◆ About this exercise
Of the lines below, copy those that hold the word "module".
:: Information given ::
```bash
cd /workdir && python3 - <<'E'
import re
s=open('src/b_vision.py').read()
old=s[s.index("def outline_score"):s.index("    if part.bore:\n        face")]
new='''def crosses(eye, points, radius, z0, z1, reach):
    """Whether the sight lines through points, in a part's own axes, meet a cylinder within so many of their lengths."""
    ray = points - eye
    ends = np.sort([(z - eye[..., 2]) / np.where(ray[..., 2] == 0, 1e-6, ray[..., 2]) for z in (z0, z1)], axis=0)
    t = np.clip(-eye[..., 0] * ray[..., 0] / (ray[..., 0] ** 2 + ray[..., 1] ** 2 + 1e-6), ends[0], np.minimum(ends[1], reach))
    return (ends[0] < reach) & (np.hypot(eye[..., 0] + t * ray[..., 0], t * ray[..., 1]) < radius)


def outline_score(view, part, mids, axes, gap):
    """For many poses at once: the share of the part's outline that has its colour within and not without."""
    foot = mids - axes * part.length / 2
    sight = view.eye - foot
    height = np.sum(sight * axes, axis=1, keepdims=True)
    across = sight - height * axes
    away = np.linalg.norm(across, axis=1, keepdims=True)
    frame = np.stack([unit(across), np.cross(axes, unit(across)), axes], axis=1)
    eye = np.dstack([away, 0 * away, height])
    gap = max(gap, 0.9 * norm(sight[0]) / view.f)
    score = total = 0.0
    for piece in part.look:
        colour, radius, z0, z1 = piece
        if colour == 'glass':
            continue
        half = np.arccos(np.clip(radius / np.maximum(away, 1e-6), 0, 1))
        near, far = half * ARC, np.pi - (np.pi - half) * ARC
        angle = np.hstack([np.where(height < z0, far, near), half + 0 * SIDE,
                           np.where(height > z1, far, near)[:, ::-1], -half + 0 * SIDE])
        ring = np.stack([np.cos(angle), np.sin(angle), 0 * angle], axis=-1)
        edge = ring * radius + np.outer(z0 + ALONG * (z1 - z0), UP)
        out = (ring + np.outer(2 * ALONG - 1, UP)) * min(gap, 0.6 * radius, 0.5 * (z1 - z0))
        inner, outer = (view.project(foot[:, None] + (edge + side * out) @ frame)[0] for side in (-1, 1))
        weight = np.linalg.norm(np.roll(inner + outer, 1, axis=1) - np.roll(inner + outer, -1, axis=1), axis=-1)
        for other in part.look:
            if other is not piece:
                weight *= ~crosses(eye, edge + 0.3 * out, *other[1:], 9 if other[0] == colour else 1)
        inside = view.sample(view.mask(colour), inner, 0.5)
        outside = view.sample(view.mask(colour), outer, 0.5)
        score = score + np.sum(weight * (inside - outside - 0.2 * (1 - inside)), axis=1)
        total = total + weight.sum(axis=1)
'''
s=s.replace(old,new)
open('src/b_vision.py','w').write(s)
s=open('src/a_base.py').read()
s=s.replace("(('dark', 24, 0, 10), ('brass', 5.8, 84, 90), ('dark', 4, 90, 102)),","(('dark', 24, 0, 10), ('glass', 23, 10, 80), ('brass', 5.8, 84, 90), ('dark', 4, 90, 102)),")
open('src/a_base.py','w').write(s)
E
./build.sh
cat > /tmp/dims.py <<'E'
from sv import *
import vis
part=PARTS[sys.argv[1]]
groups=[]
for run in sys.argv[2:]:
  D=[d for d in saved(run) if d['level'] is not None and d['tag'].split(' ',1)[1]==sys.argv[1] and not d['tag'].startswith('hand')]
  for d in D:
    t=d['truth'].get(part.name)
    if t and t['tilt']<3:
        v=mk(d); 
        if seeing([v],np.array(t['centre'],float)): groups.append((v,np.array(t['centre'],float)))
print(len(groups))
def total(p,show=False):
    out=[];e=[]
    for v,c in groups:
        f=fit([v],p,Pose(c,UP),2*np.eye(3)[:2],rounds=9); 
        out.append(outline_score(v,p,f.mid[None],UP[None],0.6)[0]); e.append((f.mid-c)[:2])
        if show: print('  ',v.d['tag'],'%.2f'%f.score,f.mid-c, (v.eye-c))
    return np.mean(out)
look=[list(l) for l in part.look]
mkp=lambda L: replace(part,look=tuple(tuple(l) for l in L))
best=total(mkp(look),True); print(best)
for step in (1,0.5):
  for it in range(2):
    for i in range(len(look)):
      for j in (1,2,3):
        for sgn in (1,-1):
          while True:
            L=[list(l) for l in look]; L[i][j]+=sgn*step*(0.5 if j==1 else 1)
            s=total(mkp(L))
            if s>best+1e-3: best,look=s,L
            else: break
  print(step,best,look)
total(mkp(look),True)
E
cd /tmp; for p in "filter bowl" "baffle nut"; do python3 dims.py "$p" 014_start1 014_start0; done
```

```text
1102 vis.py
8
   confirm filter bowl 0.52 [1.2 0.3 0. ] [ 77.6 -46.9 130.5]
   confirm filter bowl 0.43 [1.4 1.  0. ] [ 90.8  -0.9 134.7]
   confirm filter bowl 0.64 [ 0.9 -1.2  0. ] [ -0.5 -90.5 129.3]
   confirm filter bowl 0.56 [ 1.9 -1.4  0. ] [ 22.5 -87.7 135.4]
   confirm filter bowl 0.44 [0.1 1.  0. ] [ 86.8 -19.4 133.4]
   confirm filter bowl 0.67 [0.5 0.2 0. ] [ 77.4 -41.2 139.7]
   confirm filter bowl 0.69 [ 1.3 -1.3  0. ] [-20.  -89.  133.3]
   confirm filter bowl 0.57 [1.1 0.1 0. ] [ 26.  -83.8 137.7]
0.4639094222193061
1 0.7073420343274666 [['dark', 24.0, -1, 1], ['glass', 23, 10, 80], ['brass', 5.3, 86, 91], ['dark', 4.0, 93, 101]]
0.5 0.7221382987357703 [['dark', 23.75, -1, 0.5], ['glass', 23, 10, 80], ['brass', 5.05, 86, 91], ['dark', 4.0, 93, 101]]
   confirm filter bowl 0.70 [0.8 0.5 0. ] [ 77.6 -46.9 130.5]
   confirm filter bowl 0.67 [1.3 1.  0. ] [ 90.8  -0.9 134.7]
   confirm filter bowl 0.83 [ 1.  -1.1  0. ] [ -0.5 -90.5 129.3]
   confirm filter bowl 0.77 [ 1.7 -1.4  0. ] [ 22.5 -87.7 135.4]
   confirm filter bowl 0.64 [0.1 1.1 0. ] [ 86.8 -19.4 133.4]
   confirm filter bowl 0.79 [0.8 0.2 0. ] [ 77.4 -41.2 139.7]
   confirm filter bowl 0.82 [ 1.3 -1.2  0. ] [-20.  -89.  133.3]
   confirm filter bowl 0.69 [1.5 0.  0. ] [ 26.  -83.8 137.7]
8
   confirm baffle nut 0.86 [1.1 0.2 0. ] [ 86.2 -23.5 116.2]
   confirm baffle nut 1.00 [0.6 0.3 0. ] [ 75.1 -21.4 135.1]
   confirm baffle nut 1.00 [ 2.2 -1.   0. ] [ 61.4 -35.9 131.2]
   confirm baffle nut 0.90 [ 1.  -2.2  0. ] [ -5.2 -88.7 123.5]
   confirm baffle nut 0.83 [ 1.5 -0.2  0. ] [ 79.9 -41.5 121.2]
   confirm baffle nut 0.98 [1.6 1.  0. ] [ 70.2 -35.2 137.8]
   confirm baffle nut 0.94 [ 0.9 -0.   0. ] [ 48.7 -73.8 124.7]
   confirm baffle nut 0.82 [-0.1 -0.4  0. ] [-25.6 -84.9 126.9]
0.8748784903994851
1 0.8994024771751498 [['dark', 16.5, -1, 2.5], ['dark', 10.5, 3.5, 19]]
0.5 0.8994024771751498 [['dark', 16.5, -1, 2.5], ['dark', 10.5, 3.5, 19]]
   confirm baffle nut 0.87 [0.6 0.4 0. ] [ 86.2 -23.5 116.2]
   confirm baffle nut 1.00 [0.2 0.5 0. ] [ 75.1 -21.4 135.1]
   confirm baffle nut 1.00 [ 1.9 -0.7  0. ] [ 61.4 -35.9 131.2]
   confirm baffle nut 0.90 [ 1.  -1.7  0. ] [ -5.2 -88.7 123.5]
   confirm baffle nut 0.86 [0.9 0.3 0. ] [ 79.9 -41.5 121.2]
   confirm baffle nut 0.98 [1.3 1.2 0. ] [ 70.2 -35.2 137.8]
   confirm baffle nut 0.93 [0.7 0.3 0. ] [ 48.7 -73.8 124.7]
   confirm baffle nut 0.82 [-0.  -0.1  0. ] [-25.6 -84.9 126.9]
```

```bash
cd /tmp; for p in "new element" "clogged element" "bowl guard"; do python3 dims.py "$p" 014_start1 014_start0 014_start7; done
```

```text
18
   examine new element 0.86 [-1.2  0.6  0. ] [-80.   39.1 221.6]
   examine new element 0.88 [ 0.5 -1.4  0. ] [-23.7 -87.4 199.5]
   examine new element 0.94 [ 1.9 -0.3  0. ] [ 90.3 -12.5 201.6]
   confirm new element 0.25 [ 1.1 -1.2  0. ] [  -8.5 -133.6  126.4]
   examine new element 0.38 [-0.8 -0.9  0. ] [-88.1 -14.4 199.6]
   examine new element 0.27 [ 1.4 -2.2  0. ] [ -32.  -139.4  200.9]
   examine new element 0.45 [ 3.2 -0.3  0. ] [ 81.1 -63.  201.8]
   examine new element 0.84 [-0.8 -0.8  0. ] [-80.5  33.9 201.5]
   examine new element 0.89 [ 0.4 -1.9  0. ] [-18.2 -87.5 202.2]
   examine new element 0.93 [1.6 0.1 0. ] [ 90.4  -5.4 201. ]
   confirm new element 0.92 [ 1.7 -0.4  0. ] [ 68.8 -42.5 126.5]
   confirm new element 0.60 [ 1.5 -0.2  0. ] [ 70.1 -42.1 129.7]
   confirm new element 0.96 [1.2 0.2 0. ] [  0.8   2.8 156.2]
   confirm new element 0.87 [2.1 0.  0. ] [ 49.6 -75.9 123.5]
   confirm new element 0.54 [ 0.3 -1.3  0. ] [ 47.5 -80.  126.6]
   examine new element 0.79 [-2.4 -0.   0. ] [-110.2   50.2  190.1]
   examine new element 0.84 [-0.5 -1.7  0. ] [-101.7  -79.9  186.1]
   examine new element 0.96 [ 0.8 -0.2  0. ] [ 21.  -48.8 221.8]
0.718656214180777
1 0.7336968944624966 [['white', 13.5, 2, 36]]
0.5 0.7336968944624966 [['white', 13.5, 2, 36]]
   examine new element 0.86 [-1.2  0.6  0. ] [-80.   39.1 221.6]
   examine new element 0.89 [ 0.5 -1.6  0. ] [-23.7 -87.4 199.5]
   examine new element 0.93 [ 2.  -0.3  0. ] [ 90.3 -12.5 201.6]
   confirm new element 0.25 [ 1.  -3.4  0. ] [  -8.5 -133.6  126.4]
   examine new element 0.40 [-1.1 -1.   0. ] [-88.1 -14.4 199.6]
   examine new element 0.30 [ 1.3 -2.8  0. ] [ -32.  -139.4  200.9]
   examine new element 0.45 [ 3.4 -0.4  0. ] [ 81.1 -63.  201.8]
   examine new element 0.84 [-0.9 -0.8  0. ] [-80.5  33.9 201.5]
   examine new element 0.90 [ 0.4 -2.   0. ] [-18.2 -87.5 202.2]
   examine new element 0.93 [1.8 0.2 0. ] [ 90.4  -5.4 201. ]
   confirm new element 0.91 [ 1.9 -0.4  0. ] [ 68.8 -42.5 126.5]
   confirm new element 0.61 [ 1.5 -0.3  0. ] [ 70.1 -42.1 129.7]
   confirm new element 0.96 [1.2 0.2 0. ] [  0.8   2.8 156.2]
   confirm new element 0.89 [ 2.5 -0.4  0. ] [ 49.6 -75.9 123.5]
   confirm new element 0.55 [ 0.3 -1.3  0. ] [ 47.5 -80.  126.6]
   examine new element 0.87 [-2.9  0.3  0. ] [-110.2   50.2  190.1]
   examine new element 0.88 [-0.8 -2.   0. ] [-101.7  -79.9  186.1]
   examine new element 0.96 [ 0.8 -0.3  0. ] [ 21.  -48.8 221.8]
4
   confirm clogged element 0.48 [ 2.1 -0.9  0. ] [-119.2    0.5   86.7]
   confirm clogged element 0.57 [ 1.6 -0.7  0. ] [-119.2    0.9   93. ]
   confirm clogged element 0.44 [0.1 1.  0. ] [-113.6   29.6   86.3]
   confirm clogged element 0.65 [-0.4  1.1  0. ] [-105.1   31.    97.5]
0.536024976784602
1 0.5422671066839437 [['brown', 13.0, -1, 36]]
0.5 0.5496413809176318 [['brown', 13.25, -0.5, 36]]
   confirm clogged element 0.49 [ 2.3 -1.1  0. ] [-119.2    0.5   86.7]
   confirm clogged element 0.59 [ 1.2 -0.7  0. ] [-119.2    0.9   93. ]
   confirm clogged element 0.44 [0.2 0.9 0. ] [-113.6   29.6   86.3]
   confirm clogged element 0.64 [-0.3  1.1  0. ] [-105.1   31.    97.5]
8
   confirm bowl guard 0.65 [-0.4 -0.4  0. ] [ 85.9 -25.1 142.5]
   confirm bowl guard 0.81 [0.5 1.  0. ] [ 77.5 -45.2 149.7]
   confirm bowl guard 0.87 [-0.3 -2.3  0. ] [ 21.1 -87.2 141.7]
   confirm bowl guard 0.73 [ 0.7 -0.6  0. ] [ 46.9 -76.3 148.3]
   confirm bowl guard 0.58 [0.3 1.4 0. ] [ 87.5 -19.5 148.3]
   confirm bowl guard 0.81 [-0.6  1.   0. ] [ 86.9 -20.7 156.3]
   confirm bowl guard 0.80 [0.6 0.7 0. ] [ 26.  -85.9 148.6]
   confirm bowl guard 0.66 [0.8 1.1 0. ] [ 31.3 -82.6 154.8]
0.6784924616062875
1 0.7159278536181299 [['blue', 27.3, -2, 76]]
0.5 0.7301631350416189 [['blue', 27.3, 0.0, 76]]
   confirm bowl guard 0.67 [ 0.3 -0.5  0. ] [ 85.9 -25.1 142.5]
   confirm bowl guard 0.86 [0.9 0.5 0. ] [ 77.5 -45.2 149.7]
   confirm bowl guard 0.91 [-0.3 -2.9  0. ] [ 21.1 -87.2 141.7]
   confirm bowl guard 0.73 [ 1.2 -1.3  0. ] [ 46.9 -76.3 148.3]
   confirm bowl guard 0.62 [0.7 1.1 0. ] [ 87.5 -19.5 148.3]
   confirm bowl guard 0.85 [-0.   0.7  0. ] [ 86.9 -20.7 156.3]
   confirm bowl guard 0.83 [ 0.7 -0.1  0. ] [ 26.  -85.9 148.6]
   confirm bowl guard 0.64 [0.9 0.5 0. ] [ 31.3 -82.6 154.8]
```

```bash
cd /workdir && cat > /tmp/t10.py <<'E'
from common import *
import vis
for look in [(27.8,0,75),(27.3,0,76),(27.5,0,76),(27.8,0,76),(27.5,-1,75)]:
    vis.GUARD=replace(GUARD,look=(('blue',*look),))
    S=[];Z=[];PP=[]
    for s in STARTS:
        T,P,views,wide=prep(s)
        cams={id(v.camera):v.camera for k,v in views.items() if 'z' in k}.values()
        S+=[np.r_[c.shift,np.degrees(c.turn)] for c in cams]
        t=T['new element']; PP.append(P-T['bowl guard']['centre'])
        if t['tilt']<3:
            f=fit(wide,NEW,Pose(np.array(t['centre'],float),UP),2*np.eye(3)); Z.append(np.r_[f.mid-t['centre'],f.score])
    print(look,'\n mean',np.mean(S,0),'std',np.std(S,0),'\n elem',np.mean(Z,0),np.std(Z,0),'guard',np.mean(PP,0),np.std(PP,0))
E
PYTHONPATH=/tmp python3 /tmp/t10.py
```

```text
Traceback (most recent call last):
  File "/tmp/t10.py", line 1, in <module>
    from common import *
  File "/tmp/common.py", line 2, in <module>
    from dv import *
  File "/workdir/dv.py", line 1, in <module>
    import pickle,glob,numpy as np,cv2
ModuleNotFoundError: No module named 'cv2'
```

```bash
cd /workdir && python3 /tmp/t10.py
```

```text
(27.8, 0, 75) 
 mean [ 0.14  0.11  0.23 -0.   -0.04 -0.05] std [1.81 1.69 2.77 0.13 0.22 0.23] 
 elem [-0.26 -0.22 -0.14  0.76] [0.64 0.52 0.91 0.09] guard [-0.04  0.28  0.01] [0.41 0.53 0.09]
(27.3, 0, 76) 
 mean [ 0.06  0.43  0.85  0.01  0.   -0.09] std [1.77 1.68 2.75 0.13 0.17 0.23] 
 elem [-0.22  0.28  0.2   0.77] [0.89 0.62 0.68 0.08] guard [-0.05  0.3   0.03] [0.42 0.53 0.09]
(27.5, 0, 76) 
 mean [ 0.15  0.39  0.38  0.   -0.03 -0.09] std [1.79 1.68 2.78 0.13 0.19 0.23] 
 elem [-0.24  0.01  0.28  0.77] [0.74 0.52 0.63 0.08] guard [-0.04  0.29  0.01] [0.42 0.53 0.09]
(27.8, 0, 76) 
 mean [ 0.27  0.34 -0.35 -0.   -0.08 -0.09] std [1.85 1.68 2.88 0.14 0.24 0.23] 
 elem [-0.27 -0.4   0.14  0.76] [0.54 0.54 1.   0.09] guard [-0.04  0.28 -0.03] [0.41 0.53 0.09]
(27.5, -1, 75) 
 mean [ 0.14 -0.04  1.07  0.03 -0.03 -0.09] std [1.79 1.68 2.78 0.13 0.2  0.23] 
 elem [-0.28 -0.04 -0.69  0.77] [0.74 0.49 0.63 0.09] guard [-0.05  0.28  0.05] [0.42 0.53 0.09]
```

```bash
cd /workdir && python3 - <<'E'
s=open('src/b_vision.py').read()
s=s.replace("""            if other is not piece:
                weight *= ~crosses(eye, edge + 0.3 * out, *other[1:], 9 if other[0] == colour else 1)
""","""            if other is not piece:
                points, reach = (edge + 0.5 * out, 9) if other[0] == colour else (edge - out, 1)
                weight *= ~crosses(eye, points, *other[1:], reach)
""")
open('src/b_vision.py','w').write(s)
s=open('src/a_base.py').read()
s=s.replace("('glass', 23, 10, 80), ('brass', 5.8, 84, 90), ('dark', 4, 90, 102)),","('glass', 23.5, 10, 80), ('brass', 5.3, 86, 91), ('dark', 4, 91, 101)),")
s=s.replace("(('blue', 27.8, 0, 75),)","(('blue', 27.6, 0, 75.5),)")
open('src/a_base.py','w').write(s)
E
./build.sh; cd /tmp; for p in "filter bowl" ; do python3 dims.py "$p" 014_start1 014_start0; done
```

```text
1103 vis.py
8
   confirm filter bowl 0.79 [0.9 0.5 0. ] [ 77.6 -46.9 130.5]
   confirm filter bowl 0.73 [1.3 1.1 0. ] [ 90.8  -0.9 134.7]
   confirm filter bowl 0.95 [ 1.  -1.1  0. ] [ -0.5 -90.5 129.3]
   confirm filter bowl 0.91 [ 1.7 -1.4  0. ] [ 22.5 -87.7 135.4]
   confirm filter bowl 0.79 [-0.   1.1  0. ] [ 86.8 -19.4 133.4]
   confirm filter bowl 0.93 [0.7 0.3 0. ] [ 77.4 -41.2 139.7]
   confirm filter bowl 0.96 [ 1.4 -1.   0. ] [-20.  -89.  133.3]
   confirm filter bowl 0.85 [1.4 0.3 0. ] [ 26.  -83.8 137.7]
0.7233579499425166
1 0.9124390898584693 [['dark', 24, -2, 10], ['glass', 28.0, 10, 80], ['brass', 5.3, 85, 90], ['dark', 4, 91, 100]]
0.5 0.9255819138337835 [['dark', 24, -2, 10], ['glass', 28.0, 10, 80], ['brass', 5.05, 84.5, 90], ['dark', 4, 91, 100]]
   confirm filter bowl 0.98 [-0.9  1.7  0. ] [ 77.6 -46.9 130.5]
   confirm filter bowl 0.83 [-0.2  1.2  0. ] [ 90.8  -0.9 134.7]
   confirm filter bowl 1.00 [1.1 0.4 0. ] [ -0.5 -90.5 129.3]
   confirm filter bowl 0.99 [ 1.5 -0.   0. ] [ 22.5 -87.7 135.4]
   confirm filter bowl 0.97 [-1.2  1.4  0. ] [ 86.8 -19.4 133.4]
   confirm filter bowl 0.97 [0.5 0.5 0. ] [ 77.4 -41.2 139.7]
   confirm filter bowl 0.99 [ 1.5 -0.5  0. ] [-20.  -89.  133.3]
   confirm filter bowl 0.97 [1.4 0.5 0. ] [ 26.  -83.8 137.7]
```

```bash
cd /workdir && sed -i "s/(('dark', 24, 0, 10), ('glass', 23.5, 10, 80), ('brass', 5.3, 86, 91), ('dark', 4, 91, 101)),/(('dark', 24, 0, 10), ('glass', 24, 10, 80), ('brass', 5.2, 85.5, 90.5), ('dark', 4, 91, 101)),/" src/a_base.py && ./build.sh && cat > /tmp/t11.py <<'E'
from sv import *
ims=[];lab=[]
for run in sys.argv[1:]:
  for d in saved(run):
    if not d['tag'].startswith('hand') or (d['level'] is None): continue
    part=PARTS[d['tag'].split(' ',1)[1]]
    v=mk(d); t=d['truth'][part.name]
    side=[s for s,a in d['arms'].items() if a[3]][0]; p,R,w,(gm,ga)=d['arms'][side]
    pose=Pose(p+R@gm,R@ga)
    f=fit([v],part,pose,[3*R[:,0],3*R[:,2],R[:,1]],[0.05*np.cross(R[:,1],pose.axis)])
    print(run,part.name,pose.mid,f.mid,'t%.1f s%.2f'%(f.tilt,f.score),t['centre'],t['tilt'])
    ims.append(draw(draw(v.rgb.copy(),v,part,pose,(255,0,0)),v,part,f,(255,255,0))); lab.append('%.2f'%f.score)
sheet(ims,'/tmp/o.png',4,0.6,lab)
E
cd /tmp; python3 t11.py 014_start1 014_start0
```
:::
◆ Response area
  File "/tmp/t10.py", line 1, in <module>
  File "/tmp/common.py", line 2, in <module>
  File "/workdir/dv.py", line 1, in <module>
ModuleNotFoundError: No module named 'cv2'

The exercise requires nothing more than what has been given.